On this course you will usually be taught by a range of staff with relevant expertise and knowledge appropriate to the content of the unit. This will include senior academic staff, qualified professional practitioners, demonstrators, technicians and research students. You will also benefit from regular guest lectures from industry.
- Media Scholarship: Here you will be introduced to the key scholarly approaches involved in studying media in higher education.
- Digital Film: In a group setting, you’ll explore the principles and practice of digital film production. We look at professional workflows throughout the pre-production, production and post-production process.
- Audio Production: The focus here is a critical awareness of the professional processes and practices involved in the creative experimentation, conception, planning, design and realisation of audio content.
- Scriptwriting: In this unit we examine the role of the script in media products. This will provide a foundation in the development of your scriptwriting skills for a range of platforms and formats such as film, television, radio and the web.
- Digital Media Design: In this unit you will consider the basic concepts and develop key skills for understanding, designing, and producing media content for web-based and interactive platforms.
- Understanding Media: Here you will develop your knowledge of the key scholarly concepts within the field, as well as how to apply these concepts in analysing media in a time of change. You will consider your own engagement with media as both producer and consumer.
- Media Perspectives: In this unit you will choose two from a menu of options as you engage with current industry debates and case studies within your discipline.
- Factual: Form & Content: Running in parallel with, and complementary to, Fiction, this unit focuses on factual content with the creative emphasis being online environments.
- Fiction: Form & Content: This unit will extend both your practical skills and your critical understanding of fictional forms and content, examining the similarities and differences in practice across media, with particular reference to audio and video content.
- Work in Media Industries: This unit will examine the current state of the media industries, their adaptive and evolutionary nature, and the implications of this transitional culture for the professional demands upon, and subjective experiences of, industry workers.
- Stories & Spaces: The emphasis of this unit is on ‘experience design’ and the use of physical spaces for media content, including event-led, live, and installation practices.
- Client and Audience: This unit focuses on understanding the client relationship, responding to a brief, pitching ideas, managing client expectations, and producing a solution to a specific communications challenge.
You'll have the option to complete either a 4-week or optional 30-week (minimum) work placement during the course, the placement is a key feature in helping you to develop your abilities and understanding of media production.

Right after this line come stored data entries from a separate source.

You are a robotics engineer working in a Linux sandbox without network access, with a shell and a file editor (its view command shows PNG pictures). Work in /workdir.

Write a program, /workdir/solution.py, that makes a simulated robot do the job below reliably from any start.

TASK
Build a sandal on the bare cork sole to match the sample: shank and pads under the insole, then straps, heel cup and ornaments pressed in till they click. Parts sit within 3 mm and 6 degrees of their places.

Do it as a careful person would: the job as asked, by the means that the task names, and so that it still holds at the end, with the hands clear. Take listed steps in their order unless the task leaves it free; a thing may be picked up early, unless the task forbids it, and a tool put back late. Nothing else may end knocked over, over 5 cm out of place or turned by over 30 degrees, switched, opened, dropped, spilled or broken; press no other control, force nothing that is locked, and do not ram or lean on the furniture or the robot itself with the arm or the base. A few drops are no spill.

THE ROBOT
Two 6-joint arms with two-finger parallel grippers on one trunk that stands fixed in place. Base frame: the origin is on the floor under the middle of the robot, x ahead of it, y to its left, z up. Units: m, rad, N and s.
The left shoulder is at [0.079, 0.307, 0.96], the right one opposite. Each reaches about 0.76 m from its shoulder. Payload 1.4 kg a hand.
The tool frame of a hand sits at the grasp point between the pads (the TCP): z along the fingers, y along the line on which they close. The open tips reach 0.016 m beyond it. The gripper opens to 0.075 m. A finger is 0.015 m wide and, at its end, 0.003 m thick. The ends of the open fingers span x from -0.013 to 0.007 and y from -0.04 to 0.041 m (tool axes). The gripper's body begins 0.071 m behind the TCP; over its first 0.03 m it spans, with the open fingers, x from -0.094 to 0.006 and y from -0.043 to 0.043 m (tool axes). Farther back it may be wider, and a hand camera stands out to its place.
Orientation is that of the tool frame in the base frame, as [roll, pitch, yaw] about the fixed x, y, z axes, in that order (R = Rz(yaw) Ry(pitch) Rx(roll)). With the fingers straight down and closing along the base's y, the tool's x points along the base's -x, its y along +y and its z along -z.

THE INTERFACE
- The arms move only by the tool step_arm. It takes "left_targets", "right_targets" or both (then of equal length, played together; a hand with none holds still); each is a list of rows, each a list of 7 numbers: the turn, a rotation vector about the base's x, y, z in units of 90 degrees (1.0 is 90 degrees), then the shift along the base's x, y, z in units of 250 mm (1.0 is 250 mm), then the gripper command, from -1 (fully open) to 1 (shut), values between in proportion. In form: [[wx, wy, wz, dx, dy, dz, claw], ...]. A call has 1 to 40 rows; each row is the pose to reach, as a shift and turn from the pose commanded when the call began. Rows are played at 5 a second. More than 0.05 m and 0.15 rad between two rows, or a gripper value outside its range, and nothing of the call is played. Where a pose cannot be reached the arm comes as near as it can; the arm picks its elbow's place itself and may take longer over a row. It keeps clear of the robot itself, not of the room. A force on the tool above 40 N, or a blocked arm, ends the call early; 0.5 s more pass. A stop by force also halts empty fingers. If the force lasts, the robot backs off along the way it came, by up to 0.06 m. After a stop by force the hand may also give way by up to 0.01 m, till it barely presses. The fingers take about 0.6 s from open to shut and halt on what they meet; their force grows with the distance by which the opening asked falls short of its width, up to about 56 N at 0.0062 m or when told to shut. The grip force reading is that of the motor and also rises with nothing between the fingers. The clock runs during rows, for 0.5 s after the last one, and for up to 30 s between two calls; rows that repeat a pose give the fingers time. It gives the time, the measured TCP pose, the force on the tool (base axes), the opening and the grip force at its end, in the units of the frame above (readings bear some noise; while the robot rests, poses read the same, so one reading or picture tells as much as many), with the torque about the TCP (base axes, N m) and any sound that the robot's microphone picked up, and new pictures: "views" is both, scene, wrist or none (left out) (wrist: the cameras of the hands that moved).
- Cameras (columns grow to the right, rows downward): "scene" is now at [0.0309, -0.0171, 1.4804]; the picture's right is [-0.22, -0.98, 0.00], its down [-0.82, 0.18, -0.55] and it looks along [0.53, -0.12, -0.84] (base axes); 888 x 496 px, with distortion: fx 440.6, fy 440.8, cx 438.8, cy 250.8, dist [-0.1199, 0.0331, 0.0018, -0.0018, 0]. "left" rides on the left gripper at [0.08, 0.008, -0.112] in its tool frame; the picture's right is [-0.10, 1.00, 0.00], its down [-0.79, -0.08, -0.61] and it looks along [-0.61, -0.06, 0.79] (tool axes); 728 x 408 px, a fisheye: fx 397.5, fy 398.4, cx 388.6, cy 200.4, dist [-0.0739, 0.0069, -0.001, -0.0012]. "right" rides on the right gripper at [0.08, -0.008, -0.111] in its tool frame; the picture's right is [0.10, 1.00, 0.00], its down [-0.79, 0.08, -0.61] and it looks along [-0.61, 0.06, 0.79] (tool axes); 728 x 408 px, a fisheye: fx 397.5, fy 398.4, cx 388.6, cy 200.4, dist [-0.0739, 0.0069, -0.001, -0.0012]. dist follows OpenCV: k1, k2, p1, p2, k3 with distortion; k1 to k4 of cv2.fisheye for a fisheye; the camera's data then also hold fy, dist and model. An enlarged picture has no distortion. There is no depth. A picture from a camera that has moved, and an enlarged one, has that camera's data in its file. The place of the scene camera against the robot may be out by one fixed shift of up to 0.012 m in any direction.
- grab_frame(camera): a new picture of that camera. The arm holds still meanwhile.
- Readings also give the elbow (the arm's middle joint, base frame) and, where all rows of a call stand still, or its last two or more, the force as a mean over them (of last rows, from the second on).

It also provides a platform for successful entry into the profession following graduation.
Year 3/4 (final year)
- Industry Research Project: This unit aims to give students the opportunity to critically examine their chosen area of professional interest through the application of original research into a media industry organisation.
- Specialist Craft Skills: This unit will enable you to review, sharpen, and further develop your craft skills within an aspect of media production to inform your graduate project.
- Ideas Development & Research: You’ll explore turning ideas and concepts into commercially viable end products to be pitched, sold, defended and tested in the global creative media market place.
- The Graduate Production Project: You will individually produce a production project where you decide the mix and range of media to engage with, and the industry context it sits within. We encourage you to think of this as your ‘calling card’ for employment.
- Career Pathways: Here you will present and reflect on your work and learning so far, as well as construct a forward-facing career profile/plan.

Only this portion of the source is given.